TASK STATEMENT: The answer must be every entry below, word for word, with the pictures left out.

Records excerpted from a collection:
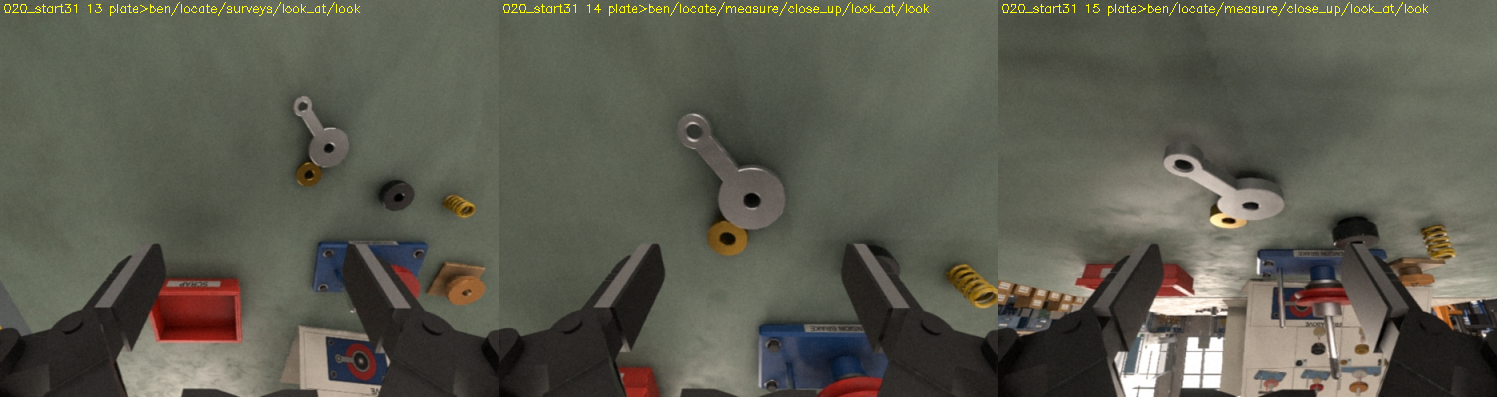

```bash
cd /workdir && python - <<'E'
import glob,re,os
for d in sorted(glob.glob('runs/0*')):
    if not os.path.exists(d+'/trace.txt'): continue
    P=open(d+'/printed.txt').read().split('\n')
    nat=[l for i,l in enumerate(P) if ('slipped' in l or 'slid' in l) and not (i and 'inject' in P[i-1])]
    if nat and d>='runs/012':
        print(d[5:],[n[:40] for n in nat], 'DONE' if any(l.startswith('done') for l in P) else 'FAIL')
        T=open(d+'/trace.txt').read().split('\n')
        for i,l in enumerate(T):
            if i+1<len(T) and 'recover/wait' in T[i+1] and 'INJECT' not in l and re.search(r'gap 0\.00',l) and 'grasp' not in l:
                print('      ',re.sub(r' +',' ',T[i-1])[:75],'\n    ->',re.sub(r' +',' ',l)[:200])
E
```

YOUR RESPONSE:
```bash
cd /workdir && python - <<'E'
import glob,re,os
for d in sorted(glob.glob('runs/0*')):
    if not os.path.exists(d+'/trace.txt'): continue
    P=open(d+'/printed.txt').read().split('\n')
    nat=[l for i,l in enumerate(P) if ('slipped' in l or 'slid' in l) and not (i and 'inject' in P[i-1])]
    if nat and d>='runs/012':
        print(d[5:],[n[:40] for n in nat], 'DONE' if any(l.startswith('done') for l in P) else 'FAIL')
        T=open(d+'/trace.txt').read().split('\n')
        for i,l in enumerate(T):
            if i+1<len(T) and 'recover/wait' in T[i+1] and 'INJECT' not in l and re.search(r'gap 0\.00',l) and 'grasp' not in l:
                print('      ',re.sub(r' +',' ',T[i-1])[:75],'\n    ->',re.sub(r' +',' ',l)[:200])
E
```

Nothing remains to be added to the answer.